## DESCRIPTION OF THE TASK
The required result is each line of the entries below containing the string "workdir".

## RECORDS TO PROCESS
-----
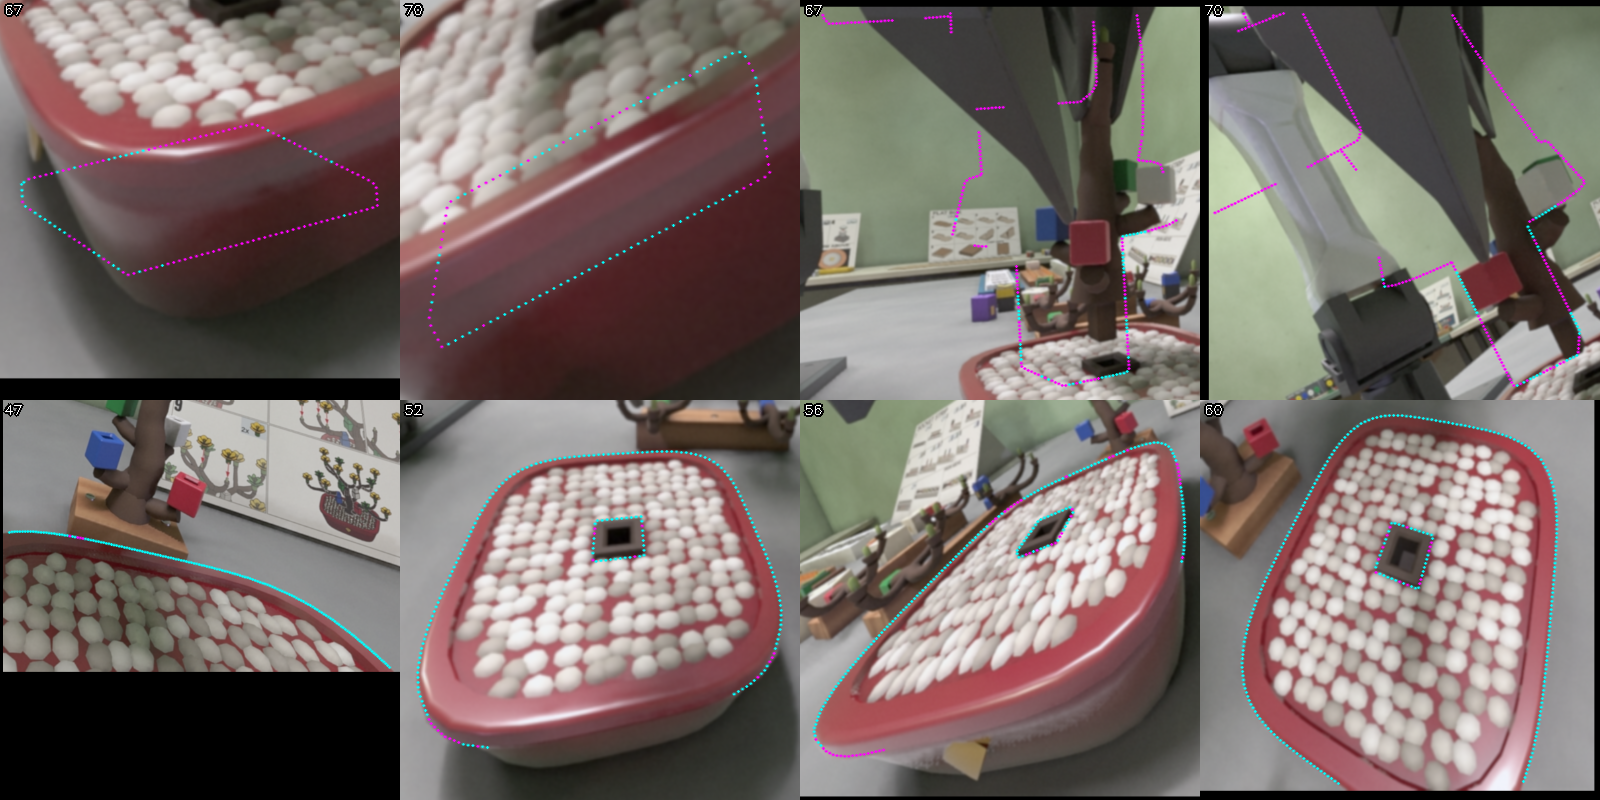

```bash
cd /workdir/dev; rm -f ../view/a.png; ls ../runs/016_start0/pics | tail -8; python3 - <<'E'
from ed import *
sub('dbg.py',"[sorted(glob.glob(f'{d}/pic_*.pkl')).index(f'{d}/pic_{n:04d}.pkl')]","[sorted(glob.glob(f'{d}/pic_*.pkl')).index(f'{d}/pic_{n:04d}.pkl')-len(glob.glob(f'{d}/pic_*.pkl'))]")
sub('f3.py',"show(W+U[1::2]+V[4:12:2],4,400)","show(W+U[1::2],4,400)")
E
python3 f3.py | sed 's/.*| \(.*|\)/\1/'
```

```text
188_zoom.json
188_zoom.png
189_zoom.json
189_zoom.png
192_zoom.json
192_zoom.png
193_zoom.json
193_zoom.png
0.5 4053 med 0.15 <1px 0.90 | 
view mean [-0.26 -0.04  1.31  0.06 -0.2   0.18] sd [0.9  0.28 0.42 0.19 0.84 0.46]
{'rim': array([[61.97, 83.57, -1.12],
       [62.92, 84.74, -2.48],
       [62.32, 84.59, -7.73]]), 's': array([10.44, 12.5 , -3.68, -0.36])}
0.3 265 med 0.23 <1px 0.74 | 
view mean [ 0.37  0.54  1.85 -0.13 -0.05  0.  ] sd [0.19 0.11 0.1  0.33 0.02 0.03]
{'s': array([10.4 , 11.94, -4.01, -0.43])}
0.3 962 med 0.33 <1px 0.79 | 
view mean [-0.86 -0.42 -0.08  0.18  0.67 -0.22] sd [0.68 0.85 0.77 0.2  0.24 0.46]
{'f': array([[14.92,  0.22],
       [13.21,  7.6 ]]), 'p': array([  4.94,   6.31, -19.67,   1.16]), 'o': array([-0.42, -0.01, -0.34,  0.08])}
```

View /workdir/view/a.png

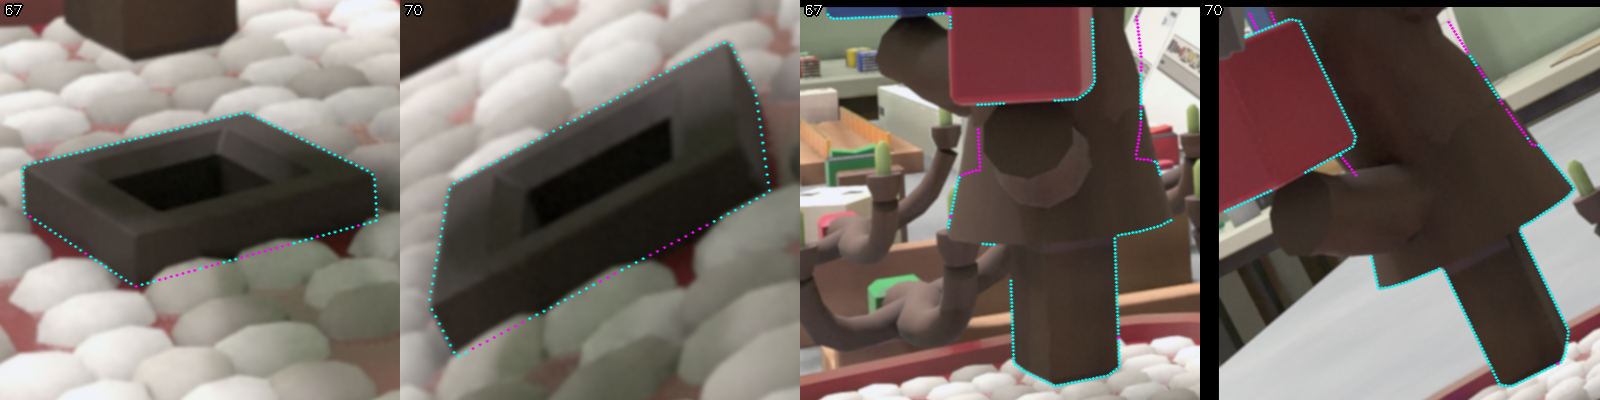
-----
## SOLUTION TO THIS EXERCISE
cd /workdir/dev; rm -f ../view/a.png; ls ../runs/016_start0/pics | tail -8; python3 - <<'E'
View /workdir/view/a.png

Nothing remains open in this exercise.